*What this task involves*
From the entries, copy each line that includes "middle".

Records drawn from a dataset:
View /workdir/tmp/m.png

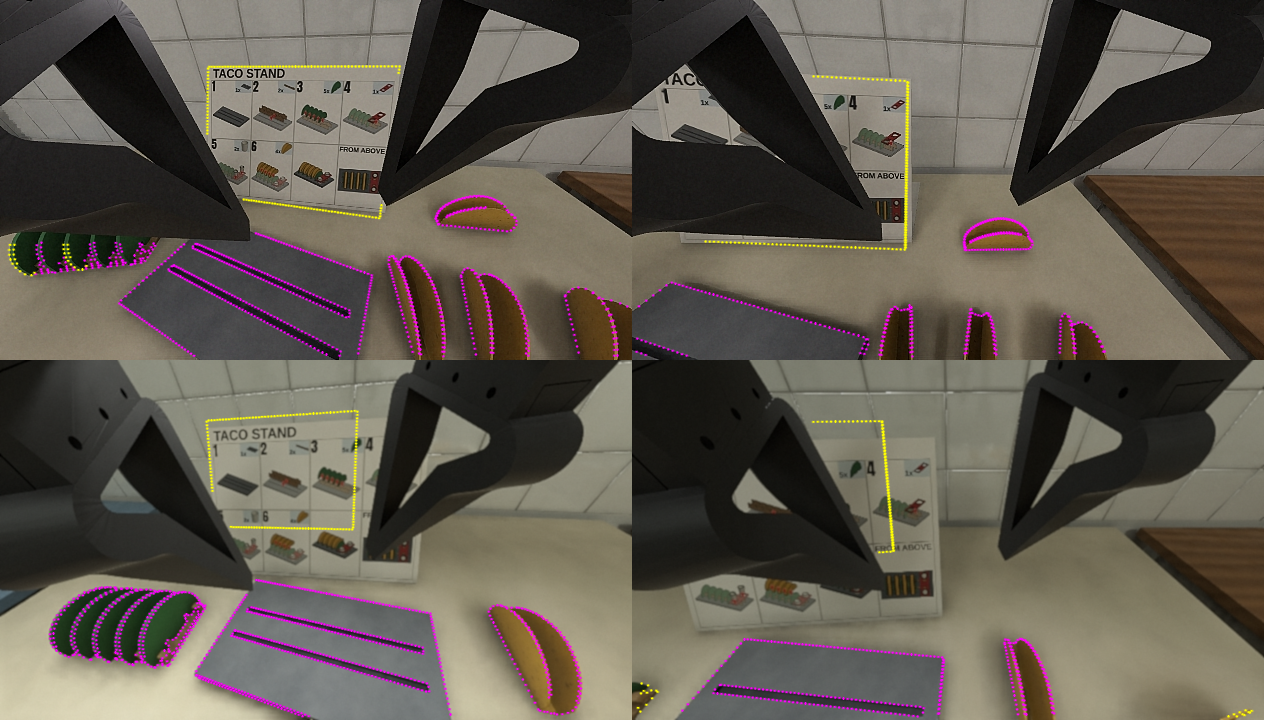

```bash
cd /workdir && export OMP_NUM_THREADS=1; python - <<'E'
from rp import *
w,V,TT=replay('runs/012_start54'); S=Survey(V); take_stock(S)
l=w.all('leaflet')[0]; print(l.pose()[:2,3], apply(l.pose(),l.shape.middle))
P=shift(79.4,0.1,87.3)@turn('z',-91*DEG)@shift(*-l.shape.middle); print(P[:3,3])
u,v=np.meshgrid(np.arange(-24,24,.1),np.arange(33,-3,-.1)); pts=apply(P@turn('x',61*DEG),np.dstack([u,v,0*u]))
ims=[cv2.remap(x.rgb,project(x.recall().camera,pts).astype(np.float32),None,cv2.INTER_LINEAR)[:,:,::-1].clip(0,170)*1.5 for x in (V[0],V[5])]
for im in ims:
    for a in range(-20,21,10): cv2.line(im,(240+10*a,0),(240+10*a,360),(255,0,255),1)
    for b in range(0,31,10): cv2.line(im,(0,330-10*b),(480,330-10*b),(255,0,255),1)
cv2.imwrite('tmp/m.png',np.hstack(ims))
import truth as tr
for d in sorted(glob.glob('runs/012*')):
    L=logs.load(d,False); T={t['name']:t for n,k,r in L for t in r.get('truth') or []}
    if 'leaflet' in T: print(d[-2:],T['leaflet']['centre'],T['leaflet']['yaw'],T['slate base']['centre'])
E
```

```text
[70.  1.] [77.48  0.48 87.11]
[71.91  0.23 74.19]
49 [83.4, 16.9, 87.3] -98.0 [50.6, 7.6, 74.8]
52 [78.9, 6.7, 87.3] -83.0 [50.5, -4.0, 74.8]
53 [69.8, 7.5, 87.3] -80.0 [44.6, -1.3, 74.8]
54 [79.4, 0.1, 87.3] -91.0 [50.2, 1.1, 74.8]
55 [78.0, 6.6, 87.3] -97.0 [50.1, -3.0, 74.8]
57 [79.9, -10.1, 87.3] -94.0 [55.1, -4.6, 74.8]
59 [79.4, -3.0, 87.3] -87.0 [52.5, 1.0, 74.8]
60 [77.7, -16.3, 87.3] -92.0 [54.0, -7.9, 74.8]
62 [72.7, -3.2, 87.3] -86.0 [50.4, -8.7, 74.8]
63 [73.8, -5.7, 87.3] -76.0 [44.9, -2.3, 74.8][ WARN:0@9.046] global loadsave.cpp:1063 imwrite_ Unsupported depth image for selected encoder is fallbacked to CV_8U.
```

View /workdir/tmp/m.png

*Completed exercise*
l=w.all('leaflet')[0]; print(l.pose()[:2,3], apply(l.pose(),l.shape.middle))
P=shift(79.4,0.1,87.3)@turn('z',-91*DEG)@shift(*-l.shape.middle); print(P[:3,3])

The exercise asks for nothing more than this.